Designation of Special Banks for Bilateral Trade Agreements
Article 47A paragraph (1) provides special flexibility for certain cross-border trade activities, whereby Bank Indonesia may designate any foreign exchange commercial bank, without limitation to State-Owned Banks, to accommodate export proceeds directly linked to bilateral trade agreements or other international trade arrangements. Article 47A paragraph (2) ensures that Bank Indonesia conducts a selection process and designates these special partner banks based on qualification criteria established by Bank Indonesia.
Removal of LPEI’s Role within the DHE SDA Ecosystem
PBI 5/2026 revokes the entirety of Chapter V, covering Articles 50 through 56, and also revokes Articles 24 and 24A. The revocation of these provisions signifies the withdrawal of the authority of the Indonesia Eximbank (“LPEI”) within the DHE SDA management ecosystem. Previously, LPEI was authorized to receive DHE SDA, facilitate the conversion of foreign currency into Rupiah, and issue DHE-related financial instruments. By revoking these provisions, Bank Indonesia affirms that all functions relating to the receipt, placement, and utilization of DHE SDA may now only be carried out through State-Owned Banks, meaning that businesses may no longer use LPEI accounts to fulfill their foreign exchange obligations.

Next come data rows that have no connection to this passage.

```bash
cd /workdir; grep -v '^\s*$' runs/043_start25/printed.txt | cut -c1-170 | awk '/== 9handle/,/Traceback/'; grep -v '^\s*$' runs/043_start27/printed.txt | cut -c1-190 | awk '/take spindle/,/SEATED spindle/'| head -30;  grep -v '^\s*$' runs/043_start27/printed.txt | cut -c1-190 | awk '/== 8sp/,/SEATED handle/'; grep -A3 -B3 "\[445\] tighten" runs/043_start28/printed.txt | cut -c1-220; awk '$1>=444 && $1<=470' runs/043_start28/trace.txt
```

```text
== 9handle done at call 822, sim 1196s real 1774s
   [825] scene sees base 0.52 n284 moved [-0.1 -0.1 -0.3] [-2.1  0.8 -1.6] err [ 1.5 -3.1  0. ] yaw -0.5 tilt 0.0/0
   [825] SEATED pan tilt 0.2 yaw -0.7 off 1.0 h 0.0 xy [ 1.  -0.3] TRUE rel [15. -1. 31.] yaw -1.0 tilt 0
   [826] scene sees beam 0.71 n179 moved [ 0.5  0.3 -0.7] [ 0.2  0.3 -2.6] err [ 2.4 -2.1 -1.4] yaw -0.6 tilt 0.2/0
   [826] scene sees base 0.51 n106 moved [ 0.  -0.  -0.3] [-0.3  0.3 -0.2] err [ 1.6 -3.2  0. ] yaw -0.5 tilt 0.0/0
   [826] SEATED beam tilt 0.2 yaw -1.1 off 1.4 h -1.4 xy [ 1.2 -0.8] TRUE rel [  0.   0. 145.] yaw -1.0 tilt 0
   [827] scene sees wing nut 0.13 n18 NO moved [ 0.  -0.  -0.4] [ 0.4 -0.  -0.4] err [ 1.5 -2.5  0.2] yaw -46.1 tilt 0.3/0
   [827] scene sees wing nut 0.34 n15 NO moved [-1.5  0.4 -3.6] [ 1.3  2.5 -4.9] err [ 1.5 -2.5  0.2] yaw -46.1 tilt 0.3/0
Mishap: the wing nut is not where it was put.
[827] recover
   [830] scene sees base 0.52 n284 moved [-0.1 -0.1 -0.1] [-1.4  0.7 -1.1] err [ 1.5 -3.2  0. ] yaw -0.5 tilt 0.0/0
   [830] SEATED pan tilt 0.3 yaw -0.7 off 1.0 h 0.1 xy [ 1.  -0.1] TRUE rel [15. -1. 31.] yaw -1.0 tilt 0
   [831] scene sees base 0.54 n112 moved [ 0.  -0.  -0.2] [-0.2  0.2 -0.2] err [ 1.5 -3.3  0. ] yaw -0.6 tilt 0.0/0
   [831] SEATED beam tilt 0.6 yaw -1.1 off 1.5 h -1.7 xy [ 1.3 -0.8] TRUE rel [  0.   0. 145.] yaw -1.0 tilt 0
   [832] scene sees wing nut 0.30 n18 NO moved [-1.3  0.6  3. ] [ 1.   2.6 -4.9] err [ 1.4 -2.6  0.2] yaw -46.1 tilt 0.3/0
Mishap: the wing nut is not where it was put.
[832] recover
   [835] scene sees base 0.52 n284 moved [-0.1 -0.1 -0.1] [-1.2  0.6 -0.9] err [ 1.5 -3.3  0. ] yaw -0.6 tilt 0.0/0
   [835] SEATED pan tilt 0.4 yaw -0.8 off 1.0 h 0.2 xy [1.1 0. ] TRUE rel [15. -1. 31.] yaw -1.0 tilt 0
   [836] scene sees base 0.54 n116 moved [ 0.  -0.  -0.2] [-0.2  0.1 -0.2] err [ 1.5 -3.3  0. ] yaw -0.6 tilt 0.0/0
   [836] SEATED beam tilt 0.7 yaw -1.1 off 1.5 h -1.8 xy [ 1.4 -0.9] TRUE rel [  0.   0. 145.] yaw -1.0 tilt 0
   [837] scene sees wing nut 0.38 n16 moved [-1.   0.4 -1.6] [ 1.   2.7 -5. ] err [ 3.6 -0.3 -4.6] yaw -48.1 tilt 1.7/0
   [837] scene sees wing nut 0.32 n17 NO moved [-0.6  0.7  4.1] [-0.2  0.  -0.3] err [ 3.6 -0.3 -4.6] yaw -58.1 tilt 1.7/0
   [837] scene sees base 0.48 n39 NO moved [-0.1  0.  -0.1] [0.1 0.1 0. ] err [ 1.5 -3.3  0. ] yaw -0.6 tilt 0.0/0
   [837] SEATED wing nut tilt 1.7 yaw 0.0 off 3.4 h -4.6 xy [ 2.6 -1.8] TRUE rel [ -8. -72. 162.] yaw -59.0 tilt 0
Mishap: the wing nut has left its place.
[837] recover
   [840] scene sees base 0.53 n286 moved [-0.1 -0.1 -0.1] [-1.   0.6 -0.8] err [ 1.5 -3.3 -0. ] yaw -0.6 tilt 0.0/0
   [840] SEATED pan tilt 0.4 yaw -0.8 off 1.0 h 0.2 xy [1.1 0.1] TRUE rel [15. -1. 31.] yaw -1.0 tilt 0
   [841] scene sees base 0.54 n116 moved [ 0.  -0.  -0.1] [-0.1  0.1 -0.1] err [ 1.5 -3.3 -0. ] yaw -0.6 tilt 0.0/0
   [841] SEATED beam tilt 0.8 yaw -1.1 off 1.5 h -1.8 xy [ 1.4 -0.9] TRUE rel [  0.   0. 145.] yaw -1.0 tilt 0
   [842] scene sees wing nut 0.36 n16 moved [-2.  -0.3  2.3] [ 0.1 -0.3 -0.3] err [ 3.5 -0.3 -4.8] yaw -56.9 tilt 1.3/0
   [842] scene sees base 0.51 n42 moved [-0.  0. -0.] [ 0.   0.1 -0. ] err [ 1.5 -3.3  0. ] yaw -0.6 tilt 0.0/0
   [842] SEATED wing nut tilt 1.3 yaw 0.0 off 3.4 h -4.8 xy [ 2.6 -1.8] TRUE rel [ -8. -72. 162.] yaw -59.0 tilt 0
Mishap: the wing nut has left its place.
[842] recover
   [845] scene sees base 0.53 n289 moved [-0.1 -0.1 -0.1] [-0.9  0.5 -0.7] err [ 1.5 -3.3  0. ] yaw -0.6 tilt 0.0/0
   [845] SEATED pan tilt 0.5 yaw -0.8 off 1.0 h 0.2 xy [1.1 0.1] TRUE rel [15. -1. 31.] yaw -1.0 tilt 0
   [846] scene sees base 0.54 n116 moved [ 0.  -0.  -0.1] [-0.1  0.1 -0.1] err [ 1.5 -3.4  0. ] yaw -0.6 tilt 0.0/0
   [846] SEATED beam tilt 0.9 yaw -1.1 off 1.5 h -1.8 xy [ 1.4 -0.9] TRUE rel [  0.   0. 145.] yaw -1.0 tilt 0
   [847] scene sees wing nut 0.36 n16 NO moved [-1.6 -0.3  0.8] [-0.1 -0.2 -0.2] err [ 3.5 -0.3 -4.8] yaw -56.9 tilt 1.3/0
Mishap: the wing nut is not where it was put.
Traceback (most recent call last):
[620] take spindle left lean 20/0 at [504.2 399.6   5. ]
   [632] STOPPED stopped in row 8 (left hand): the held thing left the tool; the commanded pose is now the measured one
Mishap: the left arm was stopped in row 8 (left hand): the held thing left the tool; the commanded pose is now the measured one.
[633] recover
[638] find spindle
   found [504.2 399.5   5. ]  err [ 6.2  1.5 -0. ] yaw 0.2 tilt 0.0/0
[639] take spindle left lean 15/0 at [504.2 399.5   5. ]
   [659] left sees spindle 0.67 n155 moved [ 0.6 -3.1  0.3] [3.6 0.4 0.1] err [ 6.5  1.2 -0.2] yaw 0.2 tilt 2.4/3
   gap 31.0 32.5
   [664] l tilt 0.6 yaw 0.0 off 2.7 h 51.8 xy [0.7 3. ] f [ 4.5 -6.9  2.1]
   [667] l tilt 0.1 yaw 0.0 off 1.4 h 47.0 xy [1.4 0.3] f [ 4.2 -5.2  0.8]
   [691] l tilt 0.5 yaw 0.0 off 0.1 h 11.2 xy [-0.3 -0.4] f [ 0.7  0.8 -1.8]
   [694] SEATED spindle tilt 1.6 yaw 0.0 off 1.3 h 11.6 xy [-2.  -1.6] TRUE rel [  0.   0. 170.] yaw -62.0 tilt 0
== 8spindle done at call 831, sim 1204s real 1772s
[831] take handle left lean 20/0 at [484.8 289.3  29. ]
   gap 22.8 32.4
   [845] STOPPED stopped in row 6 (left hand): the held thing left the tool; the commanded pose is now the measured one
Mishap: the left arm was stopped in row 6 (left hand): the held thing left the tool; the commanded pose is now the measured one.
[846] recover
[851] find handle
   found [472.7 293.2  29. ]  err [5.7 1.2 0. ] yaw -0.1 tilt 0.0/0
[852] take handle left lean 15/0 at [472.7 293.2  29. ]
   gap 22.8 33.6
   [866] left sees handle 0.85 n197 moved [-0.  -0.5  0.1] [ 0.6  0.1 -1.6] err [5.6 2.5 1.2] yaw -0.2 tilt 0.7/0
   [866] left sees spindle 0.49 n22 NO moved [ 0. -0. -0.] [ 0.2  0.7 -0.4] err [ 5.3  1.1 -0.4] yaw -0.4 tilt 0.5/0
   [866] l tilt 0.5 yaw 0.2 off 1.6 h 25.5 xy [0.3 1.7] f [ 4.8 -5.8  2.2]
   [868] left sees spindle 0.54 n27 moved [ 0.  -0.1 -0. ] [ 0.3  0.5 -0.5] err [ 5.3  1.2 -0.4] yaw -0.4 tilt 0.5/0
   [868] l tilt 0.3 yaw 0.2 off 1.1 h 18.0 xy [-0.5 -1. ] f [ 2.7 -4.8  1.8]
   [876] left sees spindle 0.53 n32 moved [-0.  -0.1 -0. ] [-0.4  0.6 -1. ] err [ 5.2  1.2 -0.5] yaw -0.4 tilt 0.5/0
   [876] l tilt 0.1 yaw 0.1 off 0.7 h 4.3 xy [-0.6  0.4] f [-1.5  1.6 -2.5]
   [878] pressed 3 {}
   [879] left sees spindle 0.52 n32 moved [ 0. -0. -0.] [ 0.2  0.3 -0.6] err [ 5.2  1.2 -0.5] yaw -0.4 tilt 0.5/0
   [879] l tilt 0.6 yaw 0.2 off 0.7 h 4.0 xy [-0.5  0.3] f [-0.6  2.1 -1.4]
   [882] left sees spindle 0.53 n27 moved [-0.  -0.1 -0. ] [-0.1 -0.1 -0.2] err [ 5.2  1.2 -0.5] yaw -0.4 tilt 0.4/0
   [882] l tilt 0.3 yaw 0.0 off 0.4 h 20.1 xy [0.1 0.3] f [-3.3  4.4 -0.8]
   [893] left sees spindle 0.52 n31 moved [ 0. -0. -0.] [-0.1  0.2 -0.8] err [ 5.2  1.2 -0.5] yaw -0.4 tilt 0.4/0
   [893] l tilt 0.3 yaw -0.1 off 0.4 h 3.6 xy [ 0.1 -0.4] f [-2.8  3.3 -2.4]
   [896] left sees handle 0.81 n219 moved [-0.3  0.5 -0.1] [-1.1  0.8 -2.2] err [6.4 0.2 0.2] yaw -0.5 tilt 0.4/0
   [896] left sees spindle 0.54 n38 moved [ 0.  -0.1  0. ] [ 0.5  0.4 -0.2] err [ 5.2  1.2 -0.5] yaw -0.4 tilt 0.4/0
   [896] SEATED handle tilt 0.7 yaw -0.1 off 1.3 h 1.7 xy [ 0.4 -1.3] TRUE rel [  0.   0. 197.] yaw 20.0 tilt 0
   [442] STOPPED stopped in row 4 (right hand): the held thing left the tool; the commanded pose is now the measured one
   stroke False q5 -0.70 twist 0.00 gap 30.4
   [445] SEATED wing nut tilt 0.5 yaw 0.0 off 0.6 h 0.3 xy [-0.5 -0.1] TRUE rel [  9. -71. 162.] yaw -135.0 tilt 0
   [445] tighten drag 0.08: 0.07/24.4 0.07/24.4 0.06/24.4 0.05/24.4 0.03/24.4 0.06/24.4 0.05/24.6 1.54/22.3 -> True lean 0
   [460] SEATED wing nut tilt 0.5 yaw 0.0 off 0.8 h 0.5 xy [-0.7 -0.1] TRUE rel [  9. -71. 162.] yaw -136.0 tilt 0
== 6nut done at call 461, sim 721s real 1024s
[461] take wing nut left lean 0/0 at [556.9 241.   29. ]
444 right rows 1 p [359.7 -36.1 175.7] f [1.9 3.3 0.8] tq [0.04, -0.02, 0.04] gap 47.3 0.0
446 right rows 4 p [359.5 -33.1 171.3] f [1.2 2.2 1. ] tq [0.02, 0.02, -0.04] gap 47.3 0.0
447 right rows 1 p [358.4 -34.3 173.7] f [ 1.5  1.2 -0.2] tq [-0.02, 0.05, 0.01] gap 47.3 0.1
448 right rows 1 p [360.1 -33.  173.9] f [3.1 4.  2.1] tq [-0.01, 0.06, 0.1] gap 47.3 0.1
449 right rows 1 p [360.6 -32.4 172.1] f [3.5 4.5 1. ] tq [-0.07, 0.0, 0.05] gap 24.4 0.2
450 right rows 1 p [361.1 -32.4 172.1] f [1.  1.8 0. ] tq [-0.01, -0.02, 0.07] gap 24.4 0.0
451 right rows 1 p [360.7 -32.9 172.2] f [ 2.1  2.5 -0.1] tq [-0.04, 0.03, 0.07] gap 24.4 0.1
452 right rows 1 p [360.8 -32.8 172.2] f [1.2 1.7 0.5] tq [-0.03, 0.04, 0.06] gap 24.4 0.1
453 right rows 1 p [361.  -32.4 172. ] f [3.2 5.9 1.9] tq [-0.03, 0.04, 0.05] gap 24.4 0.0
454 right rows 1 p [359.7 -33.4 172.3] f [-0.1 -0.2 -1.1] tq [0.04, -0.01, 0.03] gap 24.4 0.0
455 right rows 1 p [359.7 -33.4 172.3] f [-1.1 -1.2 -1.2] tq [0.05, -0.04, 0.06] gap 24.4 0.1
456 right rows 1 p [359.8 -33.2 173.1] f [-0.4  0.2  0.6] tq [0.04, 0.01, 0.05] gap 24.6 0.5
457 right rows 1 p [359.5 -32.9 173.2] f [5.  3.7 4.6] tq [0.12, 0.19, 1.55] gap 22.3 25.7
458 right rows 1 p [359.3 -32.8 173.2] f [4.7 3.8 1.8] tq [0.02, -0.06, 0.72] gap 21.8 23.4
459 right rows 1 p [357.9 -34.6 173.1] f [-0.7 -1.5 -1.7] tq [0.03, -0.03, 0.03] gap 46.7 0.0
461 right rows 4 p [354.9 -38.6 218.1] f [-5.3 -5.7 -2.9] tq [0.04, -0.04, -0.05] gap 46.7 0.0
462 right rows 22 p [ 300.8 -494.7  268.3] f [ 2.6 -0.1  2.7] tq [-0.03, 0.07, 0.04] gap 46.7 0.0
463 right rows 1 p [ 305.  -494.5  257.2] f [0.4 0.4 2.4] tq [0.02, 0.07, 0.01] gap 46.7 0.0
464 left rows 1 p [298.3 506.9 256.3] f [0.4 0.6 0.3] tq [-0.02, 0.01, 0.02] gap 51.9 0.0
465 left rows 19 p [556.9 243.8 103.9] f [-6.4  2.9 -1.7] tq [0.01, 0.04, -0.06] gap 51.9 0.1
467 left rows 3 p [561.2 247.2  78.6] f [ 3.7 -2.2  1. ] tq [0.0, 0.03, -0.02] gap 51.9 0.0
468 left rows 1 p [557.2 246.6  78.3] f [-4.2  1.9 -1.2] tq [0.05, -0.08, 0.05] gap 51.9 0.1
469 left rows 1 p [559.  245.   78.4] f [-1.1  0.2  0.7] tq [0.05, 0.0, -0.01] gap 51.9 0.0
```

Strengthened Controls on Incoming Fund Transfer Mechanisms
Article 23 paragraph (1) and Article 43 strengthen the rules governing incoming fund flows into Special Accounts. Bank Indonesia instructs State-Owned Banks to ensure that Incoming Fund Transfers into DHE SDA Special Accounts originate only from authorized sources, including DHE SDA belonging to the same exporter, proceeds from the liquidation of previously placed instruments, funds transferred from another DHE SDA Special Account owned by the same exporter, or deposits made to cover placement shortfalls and excess Rupiah conversions. Where a State-Owned Bank identifies incoming funds originating from sources outside these permitted categories, Article 23 paragraph (4) requires the Natural Resource Exporter to promptly transfer such funds out of the DHE SDA Special Account at the State-Owned Bank.
Transitional Provisions
Pursuant to Article II point 1, State-Owned Banks and Bank Indonesia shall continue to maintain DHE SDA placement instruments (such as foreign currency term deposits, securities, or foreign currency sukuk) derived from Export Customs Notifications (PPE) issued before 1 June 2026 until such instruments mature or otherwise expire in accordance with their applicable terms.
Closing
PBI 5/2026 reforms the governance of DHE SDA to strengthen domestic foreign currency liquidity by requiring exporters to place their foreign exchange proceeds in Special Accounts at State-Owned Banks, while simultaneously removing LPEI’s authority within this ecosystem. The regulation also optimizes foreign exchange management by expanding placement instruments through the introduction of foreign currency-denominated SUN and SBSN, strengthening the validity requirements for incoming fund flows into special accounts, and imposing maximum percentage limits on the conversion of DHE into Rupiah. Through this centralization and regulatory adjustment, the Government seeks to ensure that foreign exchange flows are managed more securely and provide optimal benefits for economic resilience and sustainable national economic development.